The Eldin jacket fits our bill. It’s a Carhartt, available in traditional Carhartt colors, and made of medium-weight 7-ounce cotton canvas with a polyester mesh lining. It’s a light-weight jacket, somewhere in appearance between a traditional rugged work jacket and a casual dress jacket. It looks like a jacket that a construction supervisor would wear on a job site. With its two lower front snap-closing pockets, outside breast zip pocket, and a hook & loop closing interior breast pocket, this is a “gray” jacket that’s perfect for many months of the year. It’s long enough to drape over our belt-worn gear, too. The Eldin has an open bottom (necessary for weapon carry – elastic bottoms hang up on the gun) that’s snap-adjustable, and hook & loop adjustable cuffs. Being a Carhartt, with triple –stitched main seams and elbow patches – we also know that it will last a very long time.
Woodward Vest Vests are probably the most under-rated and under -sed cold weather garments. Many people don’t consider them warm enough for the real cold seasons, but outdoorsmen, hikers, and active outside workers have always know how to use their advantages. They also solve a cold-weather problem for people like us (cops) with – let’s not fool ourselves – sedentary jobs. Here’s when we wear a coat for in cold weather, most of the time: going between heated buildings (the PD, offices, residences, businesses, etc.), sitting in heated buildings for a short to moderate amount of time (eating a meal, interviewing a witness, running an errand, etc.), sitting in a car which is cold until it heats up. What we don’t do – again, most of time – is spend a long time outside exposed to the elements.
The problem with wearing a heavy winter cost throughout all of these activities is that it gets way too hot, yet we have to keep it on because we usually don’t want to expose all of our gear – including our gun – to the public. So we sweat in residences, in restaurants, and so on, just so we can be warm while going from them to the car. A vest is a better solution. It keep us warm enough for the brief periods that we’re actually outside, it conceals our belt-worn gear and provides extra pockets for more gear, and it doesn’t get uncomfortably hot when we have to spend time inside. If you find yourself having to actually spend a lot of time outside – at a scene, on a surveillance, etc. -- you can keep a coat in the car to put on over your vest. I used this system for years. The only issue with a vest – particularly an insulated work vest - is that they run short. That’s by design so that they can provide mobility to active workers, but those vests often won’t cover our gear. The simple solution is to get your work vest in a tall size (assuming you take a regular).

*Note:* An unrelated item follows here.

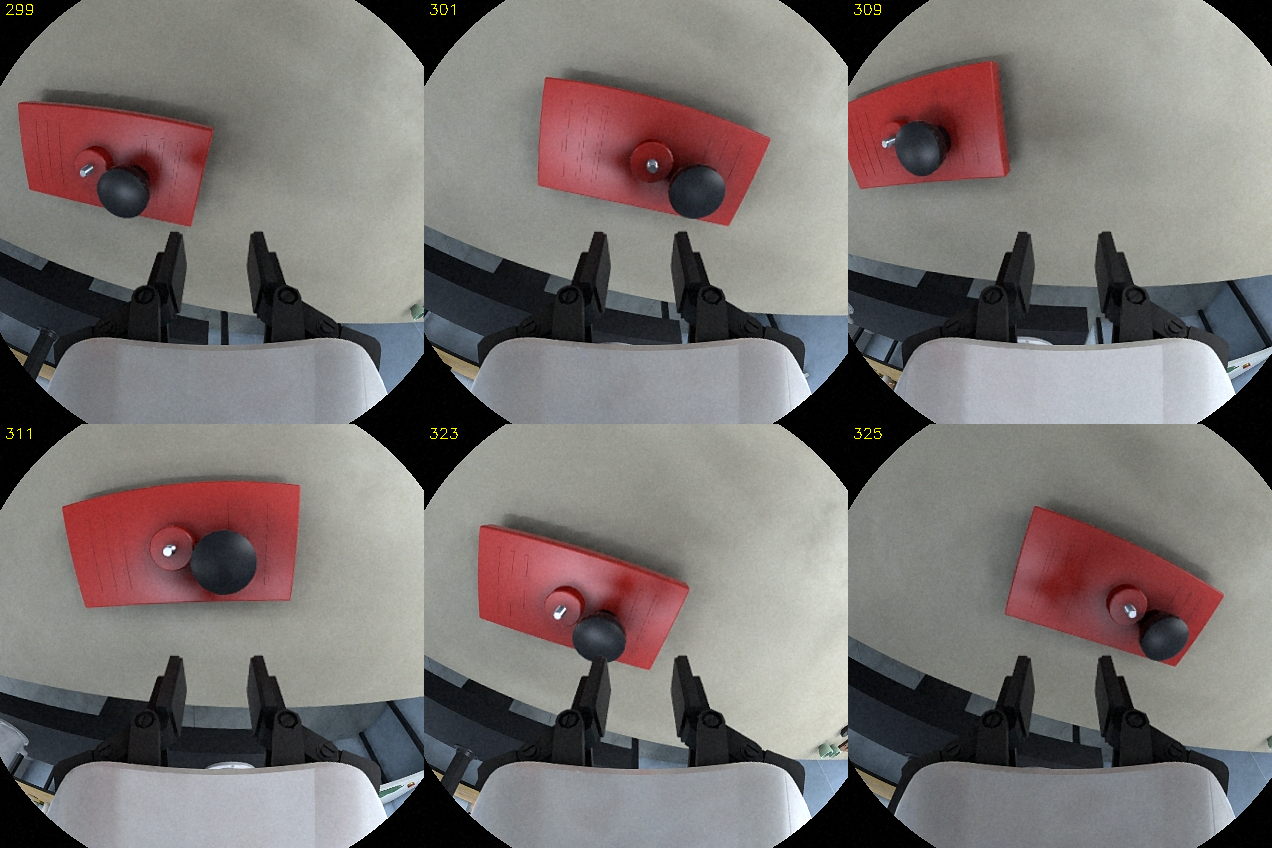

The Woodward Vest from Carhartt is one of their new items featuring the new Quick Duck exterior. Quick Duck is a cotton blend that’s water-repellent and 30% lighter than traditional canvas duck. It has a midweight polyester lining, a mock neck collar, and a slight drop tail (which adds an inch or so to the already “tall” size vest). It has two large zipper-closing lower front pockets, and a zip-closing and a hook/loop-closing pockets on the inside. It’s a Carhartt, so it’s tough, with triple-stitched main seams, etc. The zipper-closing front pockets are extremely useful in law enforcement (or for concealed carry), in that they secure the imThey also zip the right way – down to open, so you are pulling against resistance when you need to get to that gun.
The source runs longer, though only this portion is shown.